Ежики в ночи
Шрифт:
Лера – это Валера. Тот самый Валера. Мне, признаться, не очень-то приятно находиться в его обществе, чувствуя, как откровенно не спускает он с меня своих белых глаз. Но от этого никуда не деться. Где бы я ни был – в магазине ли, в кино или на улице, всюду я ловлю на себе этот белый взгляд. А когда вздрагиваю и оборачиваюсь, вижу новое лицо. Лера мне неприятен. А, может быть, я как-то предчувствовал, что буду повинен в его скорой гибели?
Я был уверен, что они следят за мной. Оно следит. Уж лучше видеть при этом знакомое лицо, чем незнакомое. А глаза все равно одни
Первое время я тешил себя мыслью, что у меня просто расшалились нервишки. Но потом на «синдром преследования» мне пожаловалась Леля. «Я себя так примерно чувствовала, когда нашу «Свободу» раскручивали».

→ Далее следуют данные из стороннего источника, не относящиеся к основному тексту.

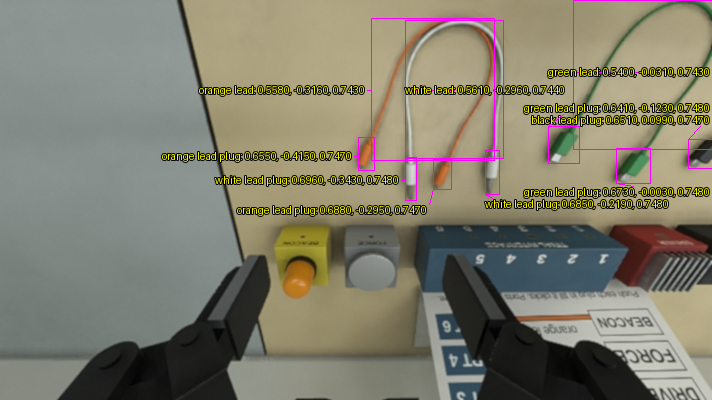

– Да что это, наконец, за «Свобода» такая? Чем вы там занимались хоть?
– Ленина читали, Плеханова, Сталина, Троцкого; обсуждали, спорили, ну, и так далее. Еще устраивали чтение вслух «запрещенных» писателей. Самое смешное, что сейчас это все печатается – Гумилев, Набоков, Бродский… А досталось нам…
Надо полагать.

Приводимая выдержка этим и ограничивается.